Last night I made Posole.  It was fantastic!  If you want to make it yourself here is the recipe:


Posole
Adapted from Cooking Light

This Mexican stew is topped with shredded cabbage, sliced radishes, cilantro, and lime wedges.

Ingredients

  • 1  tablespoon  olive oil
  • 1  canned chipotle chile in adobo sauce
  • 3/4  cup  finely chopped onion
  • 3/4  cup  finely chopped celery
  • 3/4  cup  finely chopped carrot
  • 2  tablespoons  minced garlic
  • 2  teaspoons  chili powder
  • 2  cups  shredded chicken
  • 3  cups  fat-free, less-sodium chicken broth
  • 1/2  cup  tomato puree
  • 1/2  teaspoon  salt
  • 1/4  teaspoon  freshly ground black pepper
  • 1  (15.5-ounce) can white hominy, drained

Preparation
 
Heat oil in a large heavy saucepan over medium-high heat. Finely chop chile. Add chile and next 5 ingredients (chile through chili powder), and sauté 5 minutes or until tender. Add remaining ingredients, and bring to a simmer. Cover and cook 45 minutes or until slightly thick, stirring occasionally.
 
Tonight's dinner was also delicious, Crispy Fish with Tomato & Leek Saute.  It was nice and light and will definitely make its way to my table again.

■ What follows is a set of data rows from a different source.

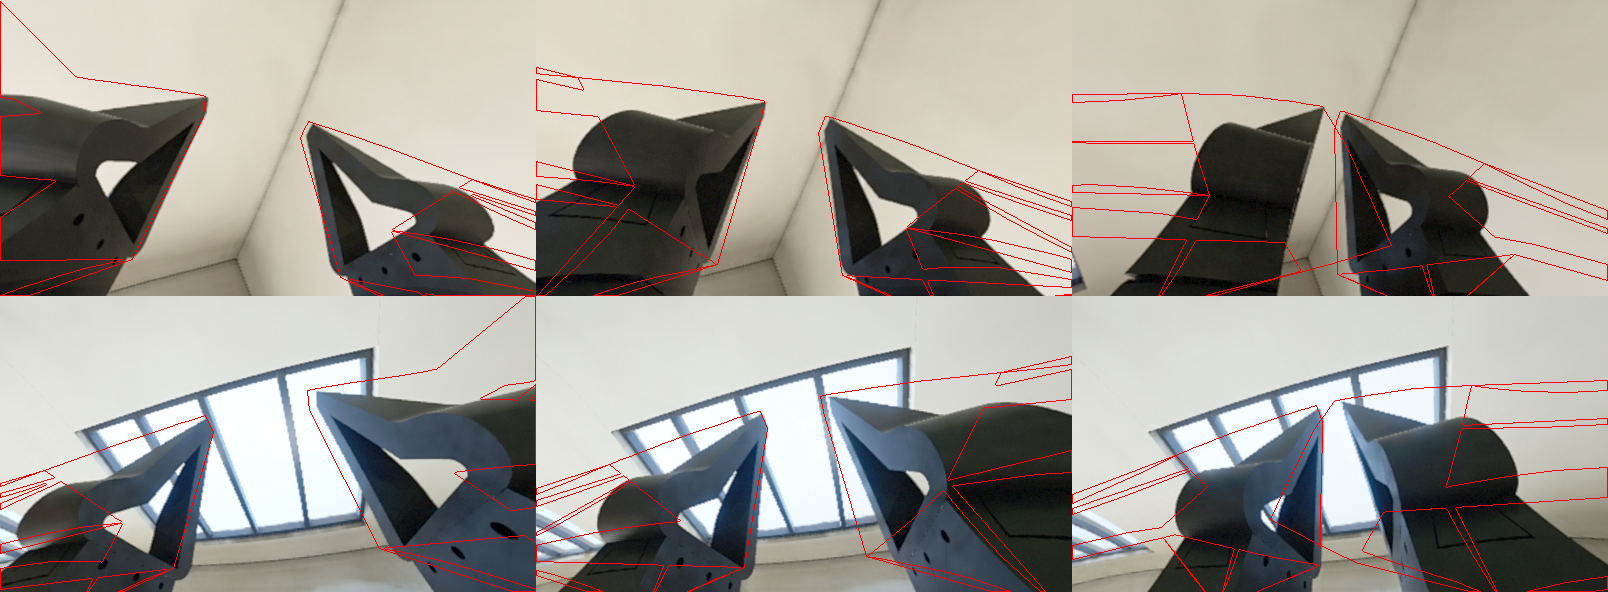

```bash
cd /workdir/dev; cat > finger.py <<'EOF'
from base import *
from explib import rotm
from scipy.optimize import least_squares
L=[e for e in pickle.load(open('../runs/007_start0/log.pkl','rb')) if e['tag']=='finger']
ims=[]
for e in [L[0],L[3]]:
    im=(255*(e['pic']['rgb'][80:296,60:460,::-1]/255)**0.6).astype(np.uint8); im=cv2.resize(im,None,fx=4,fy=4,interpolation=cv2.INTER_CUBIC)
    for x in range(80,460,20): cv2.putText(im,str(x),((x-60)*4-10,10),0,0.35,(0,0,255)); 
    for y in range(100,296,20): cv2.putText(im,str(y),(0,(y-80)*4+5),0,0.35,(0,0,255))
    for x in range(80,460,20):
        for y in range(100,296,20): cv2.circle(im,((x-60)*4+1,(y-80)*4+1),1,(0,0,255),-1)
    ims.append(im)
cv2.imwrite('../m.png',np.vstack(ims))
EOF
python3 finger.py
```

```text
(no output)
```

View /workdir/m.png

Crispy Fish with Tomato and Leek Saute
Adapted from Real Simple

Ingredients

  • 1 slice white bread, torn into pieces
  • 1 teaspoon chopped fresh rosemary or 1/4 teaspoon dried rosemary
  • 2 tablespoons olive oil
  • 4 6-ounce pieces tilapia or striped bass fillet
  • 1 tablespoon Dijon mustard
  • 2 leeks (white and light green parts), cut into half-moons
  • 2 cloves garlic, chopped
  • 1 pint cherry tomatoes, halved
  • kosher salt and black pepper

Directions

  1. Heat oven to 400° F. In a food processor, pulse the bread, rosemary, and 1 tablespoon of the oil until coarse crumbs form.
  2. Place the fish on a baking sheet. Spread the mustard on top and sprinkle with the bread crumbs. Bake until the fish is opaque throughout, 10 to 12 minutes.
  3. Meanwhile, heat the remaining oil in a large skillet over medium-high heat. Add the leeks, garlic, and 1/2 cup water. Cook until tender and the liquid has mostly evaporated, 4 to 5 minutes.
  4. Stir in the tomatoes, 1/2 teaspoon salt, and 1/4 teaspoon pepper. Serve with the fish.
Photos from www.realsimple.com and www.cookinglight.com.  I can't take credit for them!

1 comment:

Adrianne said...

Those sound yummy! I'm going to try the posole one, for sure!

Have you made the Mole yet?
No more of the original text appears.